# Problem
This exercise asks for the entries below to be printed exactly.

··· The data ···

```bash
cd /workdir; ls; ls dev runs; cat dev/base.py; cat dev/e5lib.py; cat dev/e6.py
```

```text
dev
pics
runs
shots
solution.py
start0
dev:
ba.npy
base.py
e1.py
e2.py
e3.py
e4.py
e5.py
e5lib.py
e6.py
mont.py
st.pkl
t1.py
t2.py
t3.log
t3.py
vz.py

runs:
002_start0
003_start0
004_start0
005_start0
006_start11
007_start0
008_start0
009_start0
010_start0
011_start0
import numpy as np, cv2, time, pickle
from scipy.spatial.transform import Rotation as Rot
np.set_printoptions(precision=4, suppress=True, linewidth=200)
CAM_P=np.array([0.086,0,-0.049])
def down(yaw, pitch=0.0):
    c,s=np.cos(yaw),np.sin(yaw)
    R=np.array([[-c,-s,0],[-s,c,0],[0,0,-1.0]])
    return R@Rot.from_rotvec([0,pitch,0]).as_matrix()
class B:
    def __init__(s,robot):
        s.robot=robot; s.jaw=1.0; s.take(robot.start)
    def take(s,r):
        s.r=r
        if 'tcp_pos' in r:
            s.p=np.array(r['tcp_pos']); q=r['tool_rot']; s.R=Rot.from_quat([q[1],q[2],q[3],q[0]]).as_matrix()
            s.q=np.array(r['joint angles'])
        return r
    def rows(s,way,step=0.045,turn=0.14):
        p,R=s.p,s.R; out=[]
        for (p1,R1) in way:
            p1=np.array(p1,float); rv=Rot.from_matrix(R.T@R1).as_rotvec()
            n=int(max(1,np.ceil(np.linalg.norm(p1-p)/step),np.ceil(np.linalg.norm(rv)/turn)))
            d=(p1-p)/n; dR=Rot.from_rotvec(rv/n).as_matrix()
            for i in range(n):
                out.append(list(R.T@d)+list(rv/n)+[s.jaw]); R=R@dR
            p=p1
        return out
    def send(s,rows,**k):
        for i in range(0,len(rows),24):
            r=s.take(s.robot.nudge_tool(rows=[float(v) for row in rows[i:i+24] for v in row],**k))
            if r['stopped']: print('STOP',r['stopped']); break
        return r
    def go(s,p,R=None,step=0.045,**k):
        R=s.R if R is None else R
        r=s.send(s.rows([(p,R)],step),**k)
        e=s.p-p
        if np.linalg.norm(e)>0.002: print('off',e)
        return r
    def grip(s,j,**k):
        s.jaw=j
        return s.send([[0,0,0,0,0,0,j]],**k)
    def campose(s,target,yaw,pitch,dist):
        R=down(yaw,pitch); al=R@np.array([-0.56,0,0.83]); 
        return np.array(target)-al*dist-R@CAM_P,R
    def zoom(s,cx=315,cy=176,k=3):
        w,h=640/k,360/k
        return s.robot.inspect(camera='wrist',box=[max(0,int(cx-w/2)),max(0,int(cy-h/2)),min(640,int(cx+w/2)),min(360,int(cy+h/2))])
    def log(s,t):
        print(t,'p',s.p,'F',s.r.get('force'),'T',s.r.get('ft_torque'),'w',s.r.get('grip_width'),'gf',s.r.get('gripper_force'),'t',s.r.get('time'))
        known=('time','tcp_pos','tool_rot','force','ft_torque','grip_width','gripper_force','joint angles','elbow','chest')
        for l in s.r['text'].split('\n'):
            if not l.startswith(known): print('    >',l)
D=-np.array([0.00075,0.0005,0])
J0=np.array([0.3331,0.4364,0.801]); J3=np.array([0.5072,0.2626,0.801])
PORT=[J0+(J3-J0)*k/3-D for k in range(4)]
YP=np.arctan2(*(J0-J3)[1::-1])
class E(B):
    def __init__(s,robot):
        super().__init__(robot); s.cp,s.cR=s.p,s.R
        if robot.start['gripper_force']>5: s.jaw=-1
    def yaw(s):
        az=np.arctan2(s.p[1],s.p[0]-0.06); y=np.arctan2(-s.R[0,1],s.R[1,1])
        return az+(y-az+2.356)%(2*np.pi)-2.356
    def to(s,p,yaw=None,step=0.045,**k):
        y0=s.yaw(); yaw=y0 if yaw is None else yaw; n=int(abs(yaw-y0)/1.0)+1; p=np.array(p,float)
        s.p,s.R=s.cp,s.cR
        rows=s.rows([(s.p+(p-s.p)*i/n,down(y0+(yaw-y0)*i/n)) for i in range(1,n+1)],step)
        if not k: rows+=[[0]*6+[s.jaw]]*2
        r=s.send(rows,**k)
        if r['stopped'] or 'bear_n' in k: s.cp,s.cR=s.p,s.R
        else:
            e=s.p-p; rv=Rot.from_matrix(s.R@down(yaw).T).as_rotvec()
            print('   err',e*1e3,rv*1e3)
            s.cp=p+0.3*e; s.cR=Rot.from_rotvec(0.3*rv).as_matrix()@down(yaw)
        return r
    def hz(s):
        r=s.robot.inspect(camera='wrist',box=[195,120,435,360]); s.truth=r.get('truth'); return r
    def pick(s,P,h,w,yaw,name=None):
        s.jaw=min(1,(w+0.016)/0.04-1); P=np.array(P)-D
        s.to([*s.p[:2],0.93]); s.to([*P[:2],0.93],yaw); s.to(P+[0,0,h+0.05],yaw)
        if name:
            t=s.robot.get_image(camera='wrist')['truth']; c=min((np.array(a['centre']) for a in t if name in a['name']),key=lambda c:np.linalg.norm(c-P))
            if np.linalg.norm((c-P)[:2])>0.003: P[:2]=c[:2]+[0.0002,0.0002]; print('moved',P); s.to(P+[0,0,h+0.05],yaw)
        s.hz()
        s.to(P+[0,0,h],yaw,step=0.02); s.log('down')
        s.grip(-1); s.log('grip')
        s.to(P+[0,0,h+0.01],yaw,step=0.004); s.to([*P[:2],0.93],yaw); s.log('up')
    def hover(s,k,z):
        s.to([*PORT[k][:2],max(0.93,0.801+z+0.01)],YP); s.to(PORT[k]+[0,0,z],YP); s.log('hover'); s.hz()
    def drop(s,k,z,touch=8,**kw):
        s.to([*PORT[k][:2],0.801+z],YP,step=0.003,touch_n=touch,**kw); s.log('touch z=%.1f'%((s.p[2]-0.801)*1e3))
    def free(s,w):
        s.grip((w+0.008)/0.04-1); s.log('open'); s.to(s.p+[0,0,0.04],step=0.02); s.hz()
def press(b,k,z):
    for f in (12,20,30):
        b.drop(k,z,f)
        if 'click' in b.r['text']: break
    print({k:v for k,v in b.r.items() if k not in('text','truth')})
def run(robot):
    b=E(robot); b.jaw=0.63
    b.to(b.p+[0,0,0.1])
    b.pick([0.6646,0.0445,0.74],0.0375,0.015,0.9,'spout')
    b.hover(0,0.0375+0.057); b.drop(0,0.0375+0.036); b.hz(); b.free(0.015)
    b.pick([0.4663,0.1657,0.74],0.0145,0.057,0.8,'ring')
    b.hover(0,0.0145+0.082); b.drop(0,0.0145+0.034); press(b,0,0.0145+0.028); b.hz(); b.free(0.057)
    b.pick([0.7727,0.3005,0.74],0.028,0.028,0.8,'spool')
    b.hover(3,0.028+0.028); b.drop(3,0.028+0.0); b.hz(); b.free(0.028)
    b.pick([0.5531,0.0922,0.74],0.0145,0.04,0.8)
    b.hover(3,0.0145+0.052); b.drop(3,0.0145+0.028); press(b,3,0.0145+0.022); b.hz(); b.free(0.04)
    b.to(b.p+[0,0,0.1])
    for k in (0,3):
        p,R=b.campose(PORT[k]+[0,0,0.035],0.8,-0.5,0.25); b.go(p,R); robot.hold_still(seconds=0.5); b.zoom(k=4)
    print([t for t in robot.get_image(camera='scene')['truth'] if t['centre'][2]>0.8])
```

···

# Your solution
```bash
cd /workdir; ls; ls dev runs; cat dev/base.py; cat dev/e5lib.py; cat dev/e6.py
```

```text
dev
pics
runs
shots
solution.py
start0
dev:
ba.npy
base.py
e1.py
e2.py
e3.py
e4.py
e5.py
e5lib.py
e6.py
mont.py
st.pkl
t1.py
t2.py
t3.log
t3.py
vz.py

runs:
002_start0
003_start0
004_start0
005_start0
006_start11
007_start0
008_start0
009_start0
010_start0
011_start0
import numpy as np, cv2, time, pickle
from scipy.spatial.transform import Rotation as Rot
np.set_printoptions(precision=4, suppress=True, linewidth=200)
CAM_P=np.array([0.086,0,-0.049])
def down(yaw, pitch=0.0):
    c,s=np.cos(yaw),np.sin(yaw)
    R=np.array([[-c,-s,0],[-s,c,0],[0,0,-1.0]])
    return R@Rot.from_rotvec([0,pitch,0]).as_matrix()
class B:
    def __init__(s,robot):
        s.robot=robot; s.jaw=1.0; s.take(robot.start)
    def take(s,r):
        s.r=r
        if 'tcp_pos' in r:
            s.p=np.array(r['tcp_pos']); q=r['tool_rot']; s.R=Rot.from_quat([q[1],q[2],q[3],q[0]]).as_matrix()
            s.q=np.array(r['joint angles'])
        return r
    def rows(s,way,step=0.045,turn=0.14):
        p,R=s.p,s.R; out=[]
        for (p1,R1) in way:
            p1=np.array(p1,float); rv=Rot.from_matrix(R.T@R1).as_rotvec()
            n=int(max(1,np.ceil(np.linalg.norm(p1-p)/step),np.ceil(np.linalg.norm(rv)/turn)))
            d=(p1-p)/n; dR=Rot.from_rotvec(rv/n).as_matrix()
            for i in range(n):
                out.append(list(R.T@d)+list(rv/n)+[s.jaw]); R=R@dR
            p=p1
        return out
    def send(s,rows,**k):
        for i in range(0,len(rows),24):
            r=s.take(s.robot.nudge_tool(rows=[float(v) for row in rows[i:i+24] for v in row],**k))
            if r['stopped']: print('STOP',r['stopped']); break
        return r
    def go(s,p,R=None,step=0.045,**k):
        R=s.R if R is None else R
        r=s.send(s.rows([(p,R)],step),**k)
        e=s.p-p
        if np.linalg.norm(e)>0.002: print('off',e)
        return r
    def grip(s,j,**k):
        s.jaw=j
        return s.send([[0,0,0,0,0,0,j]],**k)
    def campose(s,target,yaw,pitch,dist):
        R=down(yaw,pitch); al=R@np.array([-0.56,0,0.83]); 
        return np.array(target)-al*dist-R@CAM_P,R
    def zoom(s,cx=315,cy=176,k=3):
        w,h=640/k,360/k
        return s.robot.inspect(camera='wrist',box=[max(0,int(cx-w/2)),max(0,int(cy-h/2)),min(640,int(cx+w/2)),min(360,int(cy+h/2))])
    def log(s,t):
        print(t,'p',s.p,'F',s.r.get('force'),'T',s.r.get('ft_torque'),'w',s.r.get('grip_width'),'gf',s.r.get('gripper_force'),'t',s.r.get('time'))
        known=('time','tcp_pos','tool_rot','force','ft_torque','grip_width','gripper_force','joint angles','elbow','chest')
        for l in s.r['text'].split('\n'):
            if not l.startswith(known): print('    >',l)
D=-np.array([0.00075,0.0005,0])
J0=np.array([0.3331,0.4364,0.801]); J3=np.array([0.5072,0.2626,0.801])
PORT=[J0+(J3-J0)*k/3-D for k in range(4)]
YP=np.arctan2(*(J0-J3)[1::-1])
class E(B):
    def __init__(s,robot):
        super().__init__(robot); s.cp,s.cR=s.p,s.R
        if robot.start['gripper_force']>5: s.jaw=-1
    def yaw(s):
        az=np.arctan2(s.p[1],s.p[0]-0.06); y=np.arctan2(-s.R[0,1],s.R[1,1])
        return az+(y-az+2.356)%(2*np.pi)-2.356
    def to(s,p,yaw=None,step=0.045,**k):
        y0=s.yaw(); yaw=y0 if yaw is None else yaw; n=int(abs(yaw-y0)/1.0)+1; p=np.array(p,float)
        s.p,s.R=s.cp,s.cR
        rows=s.rows([(s.p+(p-s.p)*i/n,down(y0+(yaw-y0)*i/n)) for i in range(1,n+1)],step)
        if not k: rows+=[[0]*6+[s.jaw]]*2
        r=s.send(rows,**k)
        if r['stopped'] or 'bear_n' in k: s.cp,s.cR=s.p,s.R
        else:
            e=s.p-p; rv=Rot.from_matrix(s.R@down(yaw).T).as_rotvec()
            print('   err',e*1e3,rv*1e3)
            s.cp=p+0.3*e; s.cR=Rot.from_rotvec(0.3*rv).as_matrix()@down(yaw)
        return r
    def hz(s):
        r=s.robot.inspect(camera='wrist',box=[195,120,435,360]); s.truth=r.get('truth'); return r
    def pick(s,P,h,w,yaw,name=None):
        s.jaw=min(1,(w+0.016)/0.04-1); P=np.array(P)-D
        s.to([*s.p[:2],0.93]); s.to([*P[:2],0.93],yaw); s.to(P+[0,0,h+0.05],yaw)
        if name:
            t=s.robot.get_image(camera='wrist')['truth']; c=min((np.array(a['centre']) for a in t if name in a['name']),key=lambda c:np.linalg.norm(c-P))
            if np.linalg.norm((c-P)[:2])>0.003: P[:2]=c[:2]+[0.0002,0.0002]; print('moved',P); s.to(P+[0,0,h+0.05],yaw)
        s.hz()
        s.to(P+[0,0,h],yaw,step=0.02); s.log('down')
        s.grip(-1); s.log('grip')
        s.to(P+[0,0,h+0.01],yaw,step=0.004); s.to([*P[:2],0.93],yaw); s.log('up')
    def hover(s,k,z):
        s.to([*PORT[k][:2],max(0.93,0.801+z+0.01)],YP); s.to(PORT[k]+[0,0,z],YP); s.log('hover'); s.hz()
    def drop(s,k,z,touch=8,**kw):
        s.to([*PORT[k][:2],0.801+z],YP,step=0.003,touch_n=touch,**kw); s.log('touch z=%.1f'%((s.p[2]-0.801)*1e3))
    def free(s,w):
        s.grip((w+0.008)/0.04-1); s.log('open'); s.to(s.p+[0,0,0.04],step=0.02); s.hz()
def press(b,k,z):
    for f in (12,20,30):
        b.drop(k,z,f)
        if 'click' in b.r['text']: break
    print({k:v for k,v in b.r.items() if k not in('text','truth')})
def run(robot):
    b=E(robot); b.jaw=0.63
    b.to(b.p+[0,0,0.1])
    b.pick([0.6646,0.0445,0.74],0.0375,0.015,0.9,'spout')
    b.hover(0,0.0375+0.057); b.drop(0,0.0375+0.036); b.hz(); b.free(0.015)
    b.pick([0.4663,0.1657,0.74],0.0145,0.057,0.8,'ring')
    b.hover(0,0.0145+0.082); b.drop(0,0.0145+0.034); press(b,0,0.0145+0.028); b.hz(); b.free(0.057)
    b.pick([0.7727,0.3005,0.74],0.028,0.028,0.8,'spool')
    b.hover(3,0.028+0.028); b.drop(3,0.028+0.0); b.hz(); b.free(0.028)
    b.pick([0.5531,0.0922,0.74],0.0145,0.04,0.8)
    b.hover(3,0.0145+0.052); b.drop(3,0.0145+0.028); press(b,3,0.0145+0.022); b.hz(); b.free(0.04)
    b.to(b.p+[0,0,0.1])
    for k in (0,3):
        p,R=b.campose(PORT[k]+[0,0,0.035],0.8,-0.5,0.25); b.go(p,R); robot.hold_still(seconds=0.5); b.zoom(k=4)
    print([t for t in robot.get_image(camera='scene')['truth'] if t['centre'][2]>0.8])
```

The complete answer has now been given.